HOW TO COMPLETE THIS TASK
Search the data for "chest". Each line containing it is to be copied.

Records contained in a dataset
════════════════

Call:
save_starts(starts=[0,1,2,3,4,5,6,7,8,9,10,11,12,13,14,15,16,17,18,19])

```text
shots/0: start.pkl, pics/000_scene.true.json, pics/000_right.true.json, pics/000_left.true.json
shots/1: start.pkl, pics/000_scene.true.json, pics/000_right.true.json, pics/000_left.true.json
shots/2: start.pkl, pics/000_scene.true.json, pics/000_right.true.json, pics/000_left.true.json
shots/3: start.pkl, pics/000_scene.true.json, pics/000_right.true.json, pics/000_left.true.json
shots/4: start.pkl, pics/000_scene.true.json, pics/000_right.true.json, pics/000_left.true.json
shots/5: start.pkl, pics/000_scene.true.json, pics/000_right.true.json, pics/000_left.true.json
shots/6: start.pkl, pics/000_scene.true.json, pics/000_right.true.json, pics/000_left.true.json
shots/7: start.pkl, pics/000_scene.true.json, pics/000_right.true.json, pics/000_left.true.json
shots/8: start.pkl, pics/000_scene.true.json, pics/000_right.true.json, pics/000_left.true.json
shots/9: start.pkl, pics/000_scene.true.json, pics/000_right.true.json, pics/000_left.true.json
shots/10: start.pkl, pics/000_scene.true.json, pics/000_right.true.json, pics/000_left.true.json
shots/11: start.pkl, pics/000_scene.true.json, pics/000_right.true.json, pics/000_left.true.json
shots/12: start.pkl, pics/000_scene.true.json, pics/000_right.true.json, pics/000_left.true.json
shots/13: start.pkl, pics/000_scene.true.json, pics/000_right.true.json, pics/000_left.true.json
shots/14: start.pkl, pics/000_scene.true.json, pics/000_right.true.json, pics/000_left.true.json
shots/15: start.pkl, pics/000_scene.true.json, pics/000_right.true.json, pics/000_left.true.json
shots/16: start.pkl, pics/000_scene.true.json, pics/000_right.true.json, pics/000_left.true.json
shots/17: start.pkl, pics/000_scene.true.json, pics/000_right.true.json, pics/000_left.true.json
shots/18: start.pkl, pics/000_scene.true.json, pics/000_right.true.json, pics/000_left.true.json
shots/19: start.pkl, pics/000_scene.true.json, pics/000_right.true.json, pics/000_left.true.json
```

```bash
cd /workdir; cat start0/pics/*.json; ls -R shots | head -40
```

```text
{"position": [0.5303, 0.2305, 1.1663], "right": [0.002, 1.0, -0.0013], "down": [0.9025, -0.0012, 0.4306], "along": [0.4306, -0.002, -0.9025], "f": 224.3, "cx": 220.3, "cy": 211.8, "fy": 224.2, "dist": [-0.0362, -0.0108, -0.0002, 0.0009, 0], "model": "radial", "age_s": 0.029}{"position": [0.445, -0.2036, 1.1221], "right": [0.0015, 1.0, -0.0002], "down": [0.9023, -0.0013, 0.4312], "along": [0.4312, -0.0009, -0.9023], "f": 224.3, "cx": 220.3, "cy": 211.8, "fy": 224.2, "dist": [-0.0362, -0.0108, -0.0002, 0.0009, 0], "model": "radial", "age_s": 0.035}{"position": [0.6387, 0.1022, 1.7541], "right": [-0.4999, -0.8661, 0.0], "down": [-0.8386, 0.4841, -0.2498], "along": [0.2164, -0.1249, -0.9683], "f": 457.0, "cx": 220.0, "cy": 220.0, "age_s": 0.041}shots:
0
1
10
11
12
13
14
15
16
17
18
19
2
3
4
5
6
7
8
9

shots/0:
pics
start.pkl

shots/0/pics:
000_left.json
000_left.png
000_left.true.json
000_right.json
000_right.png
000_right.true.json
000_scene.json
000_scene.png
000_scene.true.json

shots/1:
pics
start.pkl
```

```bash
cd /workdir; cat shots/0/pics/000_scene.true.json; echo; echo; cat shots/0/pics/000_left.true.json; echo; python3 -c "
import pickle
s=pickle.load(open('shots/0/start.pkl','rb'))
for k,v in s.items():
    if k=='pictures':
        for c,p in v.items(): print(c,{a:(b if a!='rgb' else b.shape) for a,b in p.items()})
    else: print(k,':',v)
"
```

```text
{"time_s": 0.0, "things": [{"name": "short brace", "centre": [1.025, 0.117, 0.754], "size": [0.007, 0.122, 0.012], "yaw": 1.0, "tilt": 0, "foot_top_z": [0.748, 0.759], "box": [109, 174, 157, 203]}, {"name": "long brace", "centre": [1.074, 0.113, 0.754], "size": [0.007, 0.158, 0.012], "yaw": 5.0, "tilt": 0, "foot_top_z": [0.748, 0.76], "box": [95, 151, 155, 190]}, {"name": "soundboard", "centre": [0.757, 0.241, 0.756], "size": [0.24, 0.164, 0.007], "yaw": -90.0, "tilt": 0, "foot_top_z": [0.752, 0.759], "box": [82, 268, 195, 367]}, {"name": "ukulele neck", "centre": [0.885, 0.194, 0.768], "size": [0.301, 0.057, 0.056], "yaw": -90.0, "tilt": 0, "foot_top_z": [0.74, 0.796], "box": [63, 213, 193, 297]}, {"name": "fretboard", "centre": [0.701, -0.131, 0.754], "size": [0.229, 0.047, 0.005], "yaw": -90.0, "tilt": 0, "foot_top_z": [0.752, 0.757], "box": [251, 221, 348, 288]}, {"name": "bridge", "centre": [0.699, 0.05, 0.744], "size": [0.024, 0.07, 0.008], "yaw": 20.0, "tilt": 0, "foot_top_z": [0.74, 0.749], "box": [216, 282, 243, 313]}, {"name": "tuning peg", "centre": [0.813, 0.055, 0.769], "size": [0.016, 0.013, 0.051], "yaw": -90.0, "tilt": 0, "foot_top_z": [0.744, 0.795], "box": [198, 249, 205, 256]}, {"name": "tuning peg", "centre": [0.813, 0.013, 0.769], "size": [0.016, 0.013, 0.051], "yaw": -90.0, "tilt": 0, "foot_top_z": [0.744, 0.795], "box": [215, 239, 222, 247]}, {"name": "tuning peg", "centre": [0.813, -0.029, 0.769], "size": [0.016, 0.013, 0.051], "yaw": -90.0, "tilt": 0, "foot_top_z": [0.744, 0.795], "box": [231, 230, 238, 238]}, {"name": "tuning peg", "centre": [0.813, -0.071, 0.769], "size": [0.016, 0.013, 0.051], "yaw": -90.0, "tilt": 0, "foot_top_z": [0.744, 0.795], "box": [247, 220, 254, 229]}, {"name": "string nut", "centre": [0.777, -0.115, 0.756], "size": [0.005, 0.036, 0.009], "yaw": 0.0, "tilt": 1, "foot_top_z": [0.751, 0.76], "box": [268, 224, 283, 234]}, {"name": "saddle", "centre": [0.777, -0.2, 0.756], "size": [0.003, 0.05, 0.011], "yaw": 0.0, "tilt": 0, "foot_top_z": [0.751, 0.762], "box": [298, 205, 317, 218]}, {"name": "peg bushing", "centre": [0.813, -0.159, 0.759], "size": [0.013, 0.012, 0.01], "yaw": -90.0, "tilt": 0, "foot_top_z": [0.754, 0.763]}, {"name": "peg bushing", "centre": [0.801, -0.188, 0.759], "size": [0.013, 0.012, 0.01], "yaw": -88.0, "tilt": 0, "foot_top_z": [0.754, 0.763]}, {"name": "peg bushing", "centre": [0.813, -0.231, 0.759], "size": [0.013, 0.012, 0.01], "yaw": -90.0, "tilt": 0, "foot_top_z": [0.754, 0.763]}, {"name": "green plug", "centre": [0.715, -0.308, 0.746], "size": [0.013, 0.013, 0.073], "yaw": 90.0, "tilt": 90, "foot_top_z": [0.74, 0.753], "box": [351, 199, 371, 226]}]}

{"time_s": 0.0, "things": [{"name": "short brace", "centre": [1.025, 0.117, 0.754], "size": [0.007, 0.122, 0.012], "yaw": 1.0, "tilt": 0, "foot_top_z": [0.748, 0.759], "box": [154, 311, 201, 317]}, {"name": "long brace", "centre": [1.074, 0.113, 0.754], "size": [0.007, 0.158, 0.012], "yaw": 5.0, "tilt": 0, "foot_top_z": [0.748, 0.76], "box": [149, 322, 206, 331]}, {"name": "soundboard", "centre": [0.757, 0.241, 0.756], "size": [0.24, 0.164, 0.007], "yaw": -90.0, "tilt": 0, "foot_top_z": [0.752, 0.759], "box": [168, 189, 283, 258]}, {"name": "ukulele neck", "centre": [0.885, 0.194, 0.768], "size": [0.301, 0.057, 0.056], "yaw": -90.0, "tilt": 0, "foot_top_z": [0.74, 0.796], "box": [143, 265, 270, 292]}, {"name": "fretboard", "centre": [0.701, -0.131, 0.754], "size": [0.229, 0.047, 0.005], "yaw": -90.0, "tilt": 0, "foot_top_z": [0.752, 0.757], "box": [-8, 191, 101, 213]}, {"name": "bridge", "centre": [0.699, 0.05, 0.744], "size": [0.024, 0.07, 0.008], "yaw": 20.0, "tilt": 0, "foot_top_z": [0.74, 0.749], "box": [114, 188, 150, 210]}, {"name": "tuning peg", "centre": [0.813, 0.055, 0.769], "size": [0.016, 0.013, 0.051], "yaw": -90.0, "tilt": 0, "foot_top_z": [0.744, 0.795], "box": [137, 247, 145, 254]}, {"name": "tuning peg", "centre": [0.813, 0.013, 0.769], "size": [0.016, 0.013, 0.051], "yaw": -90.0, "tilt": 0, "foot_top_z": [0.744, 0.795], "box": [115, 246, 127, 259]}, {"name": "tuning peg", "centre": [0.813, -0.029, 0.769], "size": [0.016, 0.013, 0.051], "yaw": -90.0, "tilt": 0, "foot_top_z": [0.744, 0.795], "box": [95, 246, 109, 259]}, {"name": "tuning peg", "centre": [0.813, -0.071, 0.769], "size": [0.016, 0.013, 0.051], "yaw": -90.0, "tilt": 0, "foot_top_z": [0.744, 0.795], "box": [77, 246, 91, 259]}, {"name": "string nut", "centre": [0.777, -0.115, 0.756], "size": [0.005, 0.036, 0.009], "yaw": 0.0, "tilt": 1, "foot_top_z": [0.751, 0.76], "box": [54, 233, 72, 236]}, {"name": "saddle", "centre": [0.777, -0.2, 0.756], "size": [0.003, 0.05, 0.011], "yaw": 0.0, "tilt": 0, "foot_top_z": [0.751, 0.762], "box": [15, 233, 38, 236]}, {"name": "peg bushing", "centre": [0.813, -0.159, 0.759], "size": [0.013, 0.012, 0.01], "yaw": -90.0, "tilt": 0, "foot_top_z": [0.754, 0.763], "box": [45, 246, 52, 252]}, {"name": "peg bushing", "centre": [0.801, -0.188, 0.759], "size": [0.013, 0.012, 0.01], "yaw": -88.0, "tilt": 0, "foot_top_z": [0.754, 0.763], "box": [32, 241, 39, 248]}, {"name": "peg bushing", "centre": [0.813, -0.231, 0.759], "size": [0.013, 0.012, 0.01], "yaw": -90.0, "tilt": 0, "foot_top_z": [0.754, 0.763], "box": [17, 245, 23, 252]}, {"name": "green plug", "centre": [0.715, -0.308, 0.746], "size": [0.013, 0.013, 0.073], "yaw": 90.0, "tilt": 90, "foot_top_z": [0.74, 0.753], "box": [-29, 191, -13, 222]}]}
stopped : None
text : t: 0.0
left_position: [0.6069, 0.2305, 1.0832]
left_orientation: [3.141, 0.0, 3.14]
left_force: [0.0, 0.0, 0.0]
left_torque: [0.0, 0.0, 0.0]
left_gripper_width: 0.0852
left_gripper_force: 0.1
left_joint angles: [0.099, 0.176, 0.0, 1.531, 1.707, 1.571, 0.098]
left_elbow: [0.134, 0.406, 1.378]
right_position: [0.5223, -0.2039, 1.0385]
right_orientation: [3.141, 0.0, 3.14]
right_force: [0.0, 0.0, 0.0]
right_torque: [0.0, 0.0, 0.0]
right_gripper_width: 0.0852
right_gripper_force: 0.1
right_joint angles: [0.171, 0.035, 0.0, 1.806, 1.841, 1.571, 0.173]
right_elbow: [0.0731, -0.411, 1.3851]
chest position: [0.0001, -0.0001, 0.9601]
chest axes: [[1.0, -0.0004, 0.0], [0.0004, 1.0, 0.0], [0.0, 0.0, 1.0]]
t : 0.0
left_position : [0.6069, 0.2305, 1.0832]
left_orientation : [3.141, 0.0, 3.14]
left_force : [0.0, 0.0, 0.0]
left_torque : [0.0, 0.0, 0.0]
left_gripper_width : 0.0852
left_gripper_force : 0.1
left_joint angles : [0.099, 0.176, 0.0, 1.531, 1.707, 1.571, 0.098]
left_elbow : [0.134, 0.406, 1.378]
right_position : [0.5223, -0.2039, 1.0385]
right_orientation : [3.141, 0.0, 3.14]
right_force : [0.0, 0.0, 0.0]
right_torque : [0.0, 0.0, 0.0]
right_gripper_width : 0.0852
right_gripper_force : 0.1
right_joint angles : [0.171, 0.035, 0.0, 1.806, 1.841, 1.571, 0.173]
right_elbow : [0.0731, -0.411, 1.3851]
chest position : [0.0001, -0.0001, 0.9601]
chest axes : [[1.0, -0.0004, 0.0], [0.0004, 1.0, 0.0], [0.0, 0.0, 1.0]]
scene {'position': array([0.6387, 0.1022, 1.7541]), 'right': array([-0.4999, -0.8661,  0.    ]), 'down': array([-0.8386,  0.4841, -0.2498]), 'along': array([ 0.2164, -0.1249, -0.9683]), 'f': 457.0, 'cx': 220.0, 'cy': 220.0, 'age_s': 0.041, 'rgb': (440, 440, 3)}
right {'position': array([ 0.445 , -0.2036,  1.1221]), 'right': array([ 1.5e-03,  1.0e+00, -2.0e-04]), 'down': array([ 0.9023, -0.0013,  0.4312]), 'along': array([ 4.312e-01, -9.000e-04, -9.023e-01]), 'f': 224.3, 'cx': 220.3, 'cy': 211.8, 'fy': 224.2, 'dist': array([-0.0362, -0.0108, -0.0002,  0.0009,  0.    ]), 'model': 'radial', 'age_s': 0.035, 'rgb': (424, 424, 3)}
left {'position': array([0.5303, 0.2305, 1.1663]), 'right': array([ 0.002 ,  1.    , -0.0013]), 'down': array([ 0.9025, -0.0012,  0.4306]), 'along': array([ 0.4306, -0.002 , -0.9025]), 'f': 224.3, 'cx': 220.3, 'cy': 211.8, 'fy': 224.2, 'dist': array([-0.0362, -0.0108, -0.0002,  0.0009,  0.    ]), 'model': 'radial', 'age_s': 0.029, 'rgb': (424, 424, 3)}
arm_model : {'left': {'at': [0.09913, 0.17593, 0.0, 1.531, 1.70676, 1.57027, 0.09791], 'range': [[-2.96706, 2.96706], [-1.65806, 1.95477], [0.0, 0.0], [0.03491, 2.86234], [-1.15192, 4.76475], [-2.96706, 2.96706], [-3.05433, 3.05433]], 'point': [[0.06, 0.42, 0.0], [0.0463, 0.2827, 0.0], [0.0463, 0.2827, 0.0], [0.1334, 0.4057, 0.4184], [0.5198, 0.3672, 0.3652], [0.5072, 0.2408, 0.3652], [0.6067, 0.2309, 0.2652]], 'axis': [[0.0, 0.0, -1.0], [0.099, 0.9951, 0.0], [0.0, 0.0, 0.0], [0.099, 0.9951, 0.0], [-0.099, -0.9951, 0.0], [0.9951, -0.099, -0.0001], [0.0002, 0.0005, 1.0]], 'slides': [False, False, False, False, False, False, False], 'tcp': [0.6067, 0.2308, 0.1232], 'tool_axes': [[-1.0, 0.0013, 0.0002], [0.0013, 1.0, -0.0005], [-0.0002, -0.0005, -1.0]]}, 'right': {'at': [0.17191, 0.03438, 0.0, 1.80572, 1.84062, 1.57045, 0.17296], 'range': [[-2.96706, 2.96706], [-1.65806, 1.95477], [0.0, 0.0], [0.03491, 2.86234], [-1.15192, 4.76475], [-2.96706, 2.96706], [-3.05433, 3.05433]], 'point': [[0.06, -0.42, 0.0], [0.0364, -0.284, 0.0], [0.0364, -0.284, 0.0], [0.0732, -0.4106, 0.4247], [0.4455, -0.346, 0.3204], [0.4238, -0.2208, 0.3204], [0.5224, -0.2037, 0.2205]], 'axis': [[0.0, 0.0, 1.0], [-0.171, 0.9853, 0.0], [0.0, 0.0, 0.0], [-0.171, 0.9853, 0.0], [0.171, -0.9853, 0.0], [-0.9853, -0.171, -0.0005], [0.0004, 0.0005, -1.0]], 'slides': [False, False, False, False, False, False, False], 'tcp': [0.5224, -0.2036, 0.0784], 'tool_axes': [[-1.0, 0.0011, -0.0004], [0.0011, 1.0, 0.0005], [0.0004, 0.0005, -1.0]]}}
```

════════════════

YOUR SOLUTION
chest position: [0.0001, -0.0001, 0.9601]
chest axes: [[1.0, -0.0004, 0.0], [0.0004, 1.0, 0.0], [0.0, 0.0, 1.0]]
chest position : [0.0001, -0.0001, 0.9601]
chest axes : [[1.0, -0.0004, 0.0], [0.0004, 1.0, 0.0], [0.0, 0.0, 1.0]]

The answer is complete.